Mulheres sofrem violência. Homens não. Os homens são privilegiados. Opressores. Violentos. No mínimo, coniventes. Mesmo quando são vítimas, é por outros homens. Os homens são monstruosos.

Ontem, 25 de novembro, foi Dia Internacional do Não à Violência Contra a Mulher. Depois de uma noite de sono, neste dia seguinte, proponho uma reflexão sobre o que exatamente ele significa. Infelizmente não é o que dizem ser.

É terrível. É terrível que haja violência contra mulheres no mundo. E é ainda mais terrível que se ignore completamente o sofrimento de metade de toda a espécie humana. É como se homens fossem uma sub-raça. Quando é o Dia Internacional do Não à Violência Contra o Homem mesmo? E realmente não dá para dizer que homens correm menos riscos de serem violentados que mulheres: 91% das vítimas de homicídio no Brasil são homens. Isso significa que, se é morta uma brasileira a cada 2h, é morto um homem brasileiro a cada 10 minutos! O Brasil é violentíssimo! É praticamente um país em guerra. E quem morre nas guerras? Os soldados. No Brasil são os soldados do tráfico, do crime organizado e também da polícia.

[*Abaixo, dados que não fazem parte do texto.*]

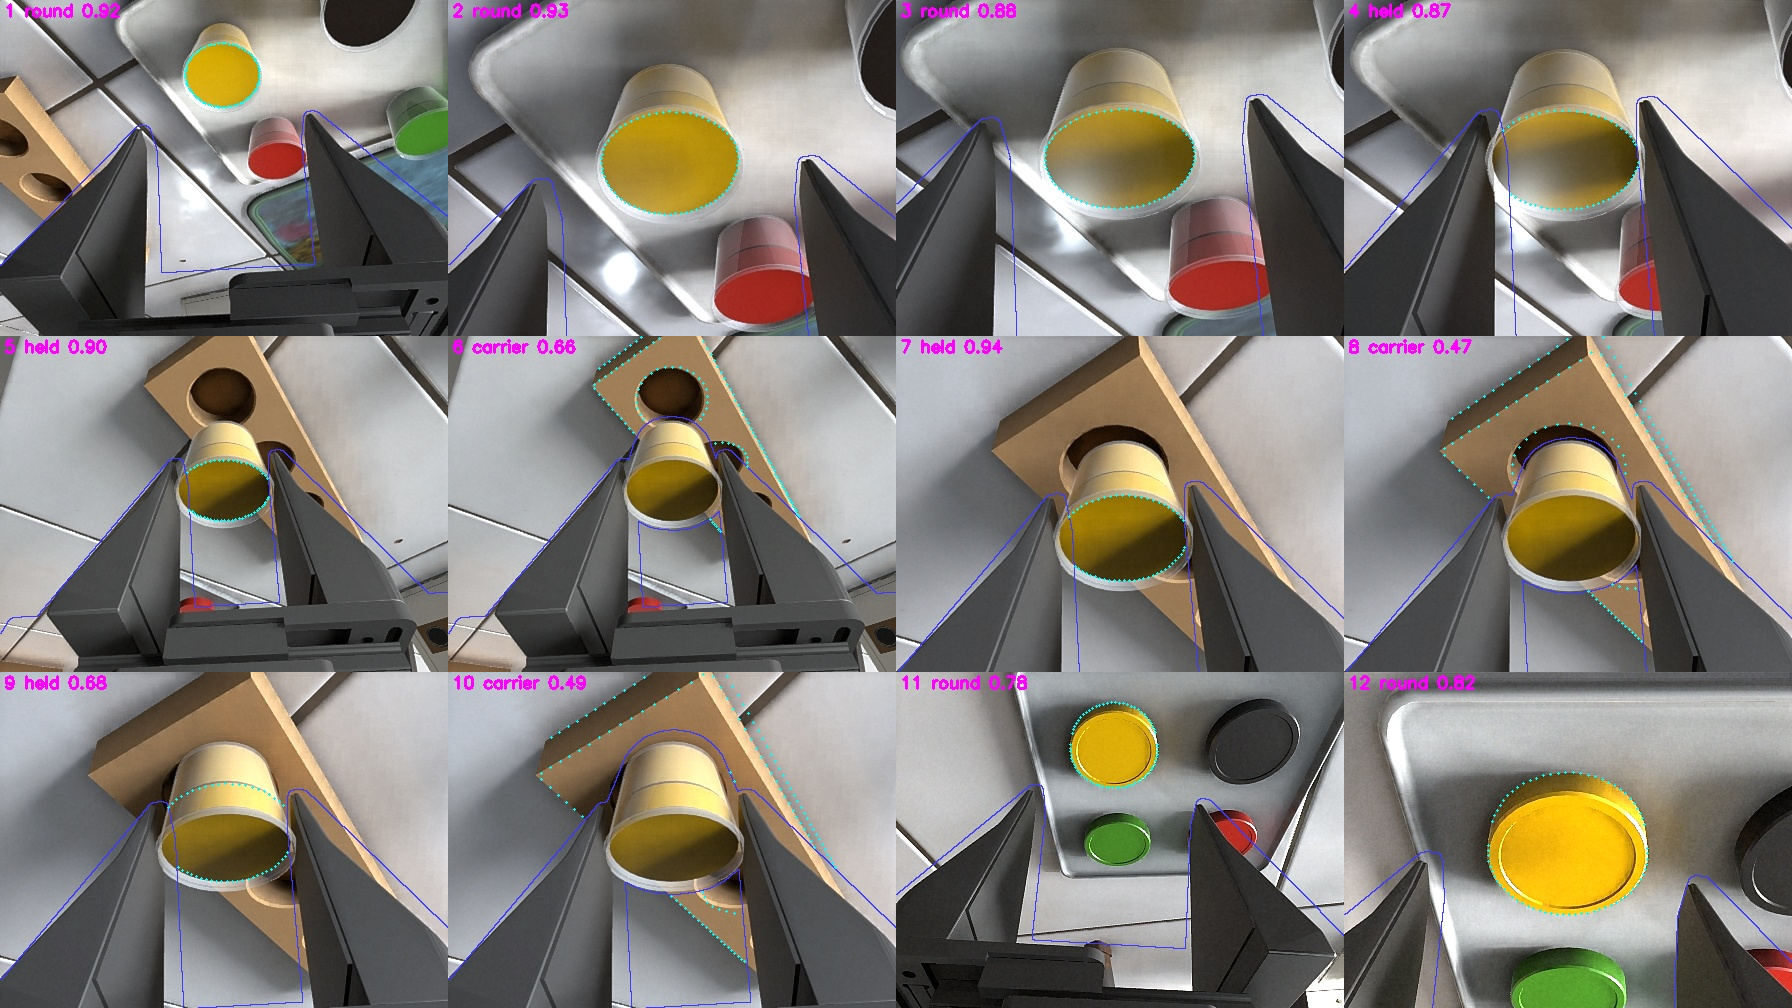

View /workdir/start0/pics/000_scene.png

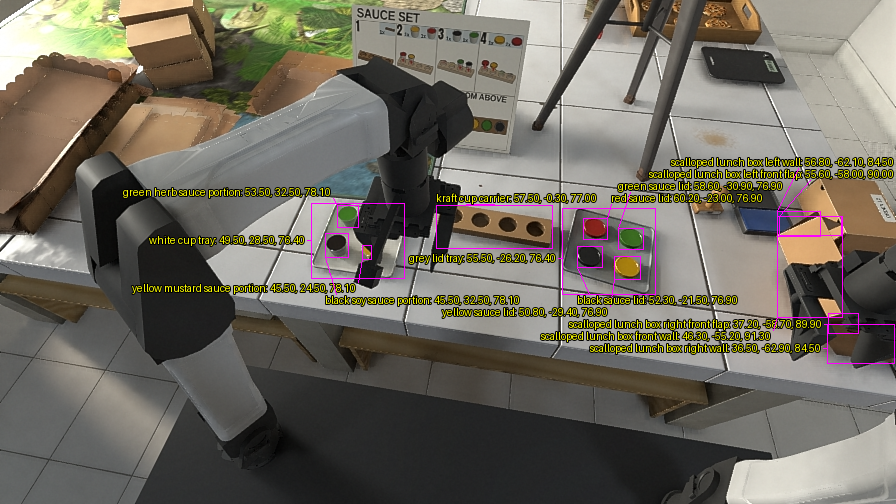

“Ah, mas as causas da violência contra homens e mulheres são distintas.”

Estarão prontamente apontando para o dado do Mapa da Violência de que 41% dos homicídios de mulheres acontecem na própria casa, enquanto que só 14% de homens acontecem na sua residência. Mas isso não significa que a maioria das vítimas de homicídio doméstico são mulheres! É o mesmo Mapa da Violência também que nos diz que 91% do total de vítimas são homens. 14% de 91% é 13%, e 40% de 9% é 3,6%! Ou seja, do total de 16,6% das vítimas de homicídio no Brasil que são mortas na sua própria casa, 78% são homens!

“Ah, mas nem todo homicídio doméstico resulta de violência doméstica.”

É verdade (considerando que violência doméstica é violência entre pessoas que convivem na mesma residência). Porém, se não são co-habitantes, quem são? Invasores, talvez. Pode ser, pois quem tipicamente põe-se a risco para proteger a família é um homem. Pode ser o pai, o marido, o irmão, o tio, o noivo ou o avô. Mas, não conta. O que conta é se quem matou esse homem foi uma mulher (como se estivéssemos fazendo a contabilidade de uma “guerra dos sexos”!). O que conta é violência conjugal! Então vamos contar:

Os estudos também apontam que quando homens agridem, eles tipicamente causam mais danos. Ainda assim, mais de um terço dos atendimentos por violência doméstica e sexual no SUS é de homens (Mapa da Violência, 2015). Pondere-se aí que, se homens ainda são humilhados e ridicularizados em países menos machistas se assumem que apanharam da mulher (Karla Ivankovich, Ph.D., Professora de Psicologia, Universidade de Illinois, EUA), no Brasil então isso é praticamente tabu. O fato é que metade dos atendimentos de homens por lesão no SUS são por violência doméstica (Mapa da Violência, 2012).

E por enquanto estamos falando só de agressões físicas, pois em agressões psicológicas, que estão incluídas por exemplo na Lei Maria da Penha (aquela que vale só para cidadãos de 1a classe), homens tipicamente não têm nenhuma vantagem. Muito pelo contrário! Mulheres tipicamente têm maior domínio da linguagem, do universo emocional e são mais frequentemente hábeis em manipular pessoas.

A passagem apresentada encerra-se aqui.